Ha nombrado a Unamuno a propósito de Ortega y Eugenio d'Ors.

– No llegué a conocerle. Murió, según creo, en 1936, y yo fui a España por vez primera en 1941. Sin embargo, he sentido siempre una gran admiración por él. Su obra es extremadamente importante y un día será descubierto en todas partes. Hay en él un cierto «existencialismo» que me toca muy de cerca. También admiro mucho al gran poeta en que llegó a convertirse, que ha sido descubierto veinte años después de su muerte, cuando fueron publicados sus últimos poemas. Sí, se trata de un hombre admirable, y su obra es esencial por haber logrado mostrar las raíces «viscerales» de la cultura. Al igual que Gabriel Marcel, Unamuno insistía en la importancia del cuerpo. Gabriel Marcel decía que los filósofos ignoran el cuerpo, que ignoraran que el hombre es "un ser encarnado. Unamuno por su parte, insistía en la importancia espiritual de la carne, del cuerpo, de la sangre, de lo que él llamaba «la experiencia visceral del espíritu». Algo muy original, muy nuevo. Poseía además un inmenso talento como escritor, como poeta, prosista, ensayista…

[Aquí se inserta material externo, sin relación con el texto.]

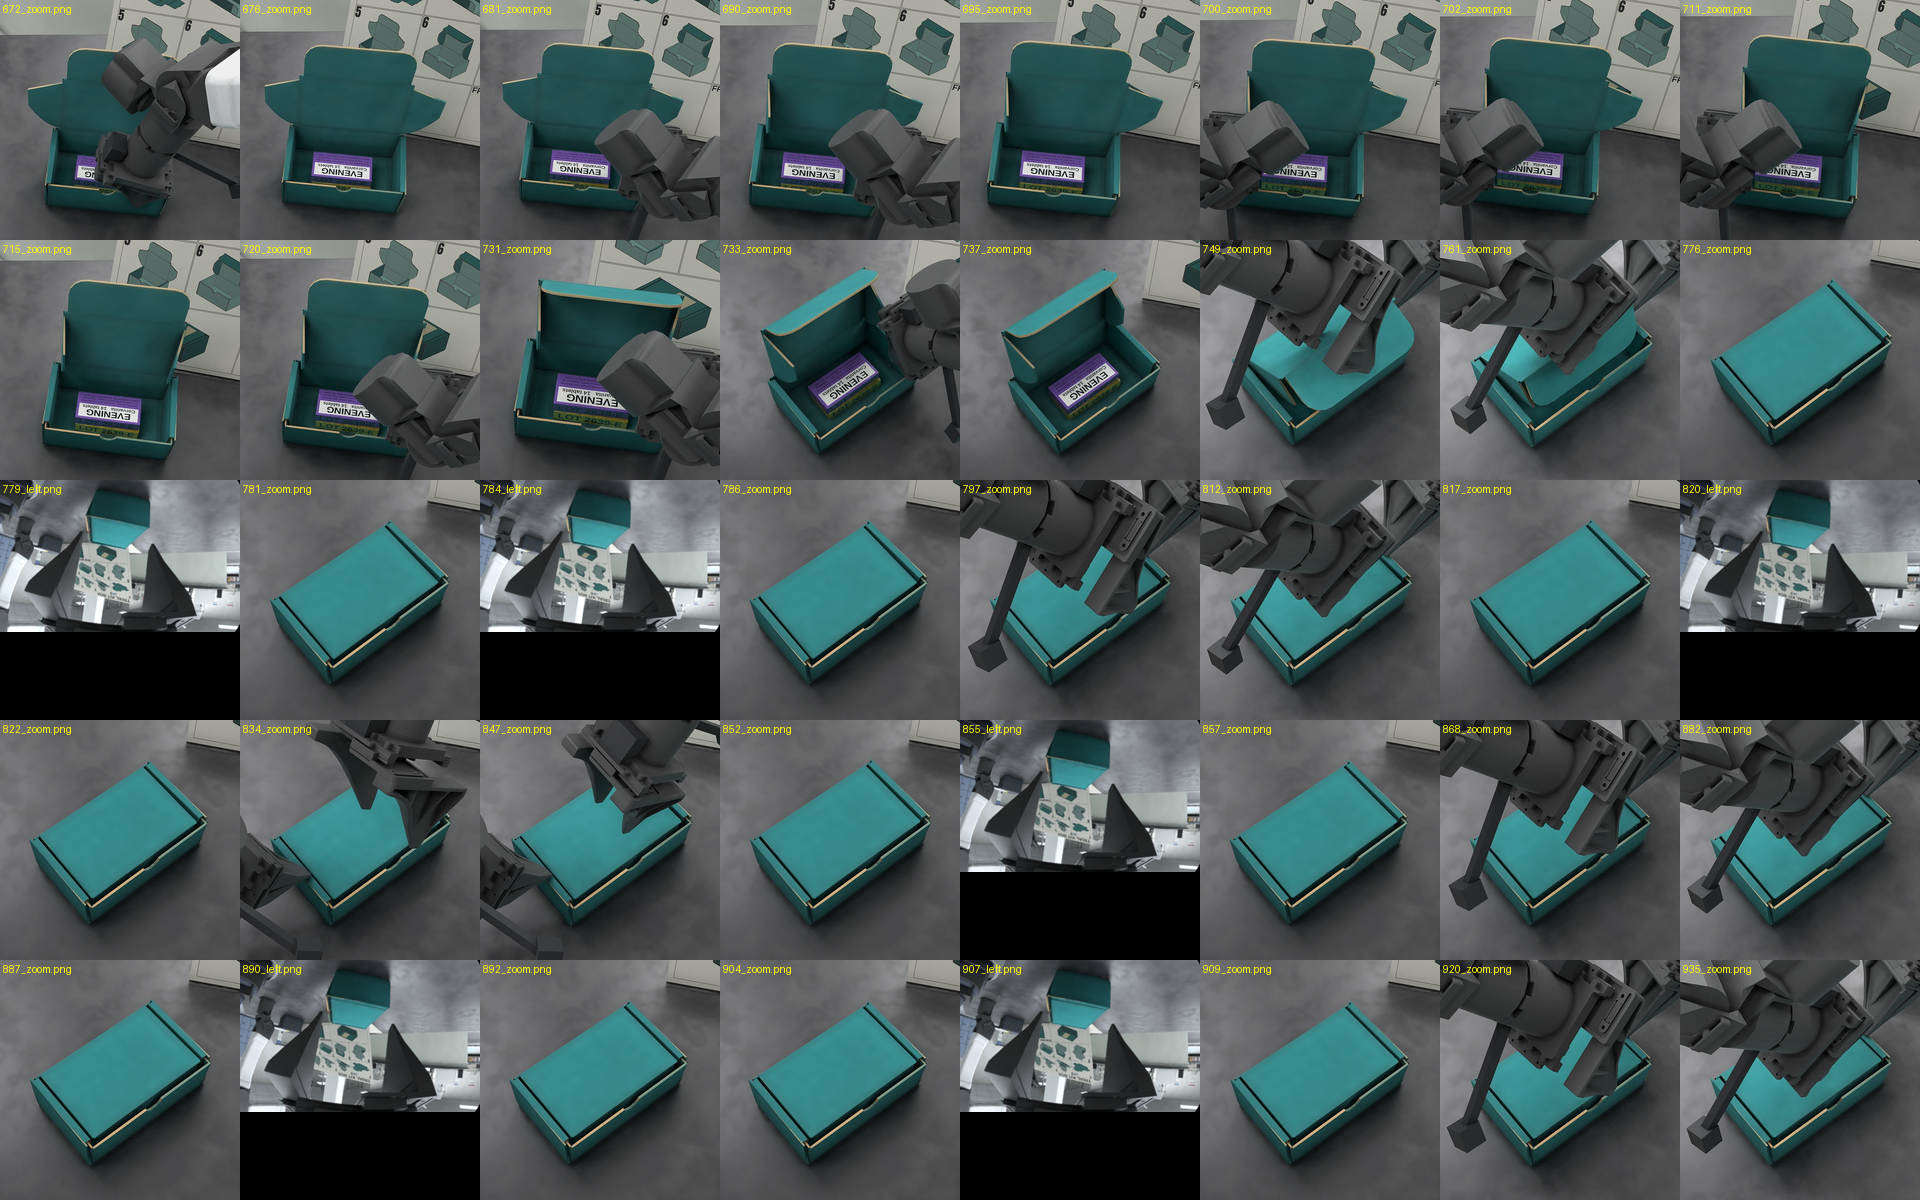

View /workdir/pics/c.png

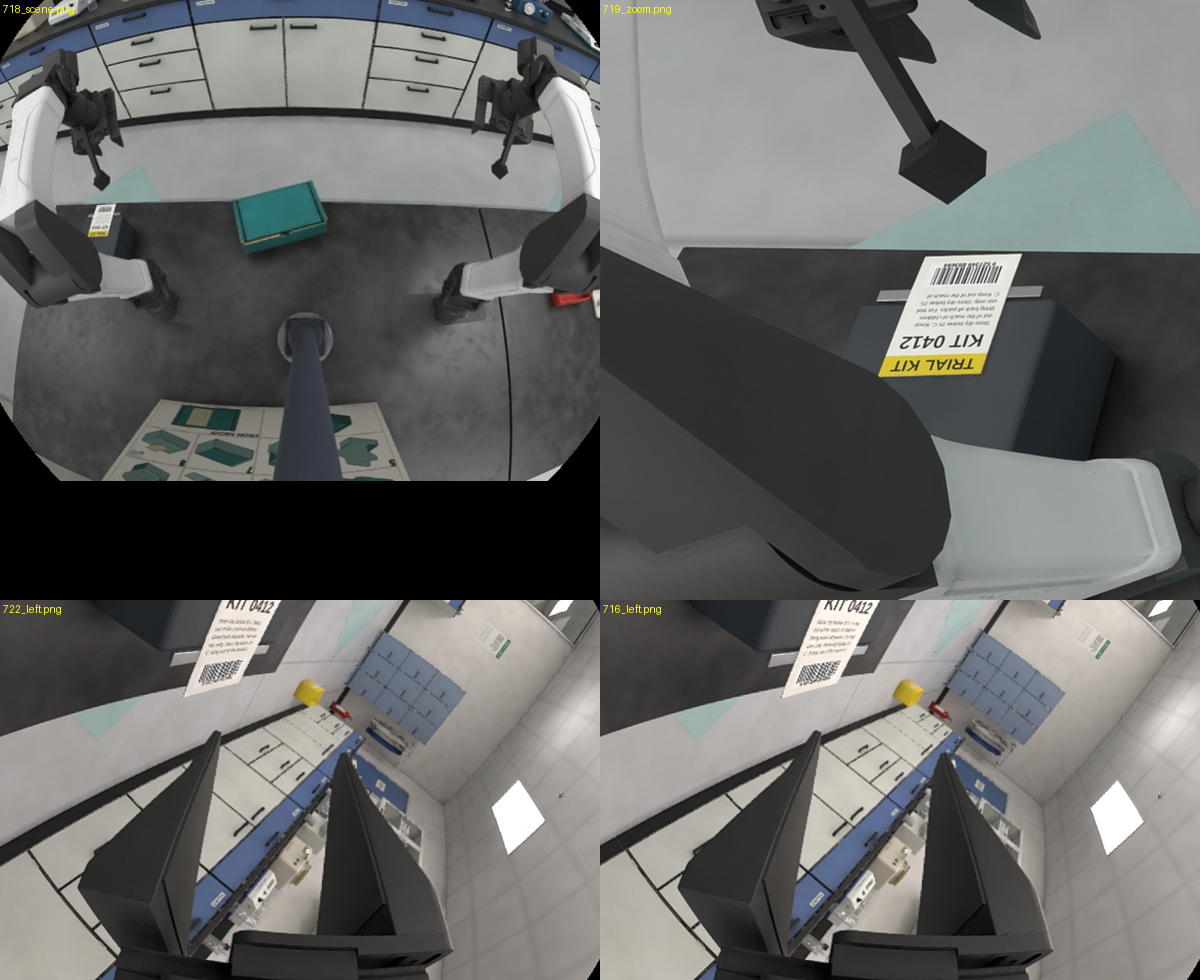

Estas Conversaciones serán, entre otras cosas, una incitación a releer a unos autores tan poco leídos y que son tres grandes escritores: Ortega, d'Ors, Unamuno…

– Sí, sobre todo Unamuno.

En Londres entró en contacto con un rumano que fue muy conocido, luego un poco olvidado y al que hoy se vuelve a editar, Matila Ghyka…

– Sí, Matila Ghyka era consejero cultural de la embajada de Rumania. Antes de conocerle personalmente ya había leído, por supuesto, El número áureo, pero no conocía su bella novela La lluvia de estrellas. Lo admiraba mucho, y a pesar de la diferencia de edades llegamos a ser muy amigos. Poseía una cultura prodigiosa, tanto científica como literaria e histórica. Ya sabe que fue oficial de marina y luego agregado naval en San Petersburgo y en Londres. Después de la Segunda Guerra Mundial ocupó la cátedra de estética en la universidad de Los Angeles. Además de su trabajo personal, leía al menos un libro cada día. De ahí que estuviera suscrito a cinco organizaciones de lectura. Tenía a veces opiniones singulares; creía, por ejemplo, que la guerra recién comenzada era el supremo enfrentamiento entre dos órdenes de caballería, los templarios y los caballeros teutónicos. Un día me mostró la fotografía de una familia muy numerosa reunida en la suntuosa escalinata de una mansión; en una ventana del segundo piso podía distinguirse el rostro velado de una anciana dama. Pero aquella anciana señora, precisó Matila Ghyka con voz serena y profunda, había muerto algunos meses antes de que se tomara la fotografía… En París le vi una sola vez, en 1950; acababa de escribir una novela policiaca que se proponía publicar con pseudónimo. Sus últimos años fueron muy difíciles; traducía cualquier clase de libros para Payot, aceptaba cualquier tipo de trabajo, a pesar de que pasaba ya de los ochenta años.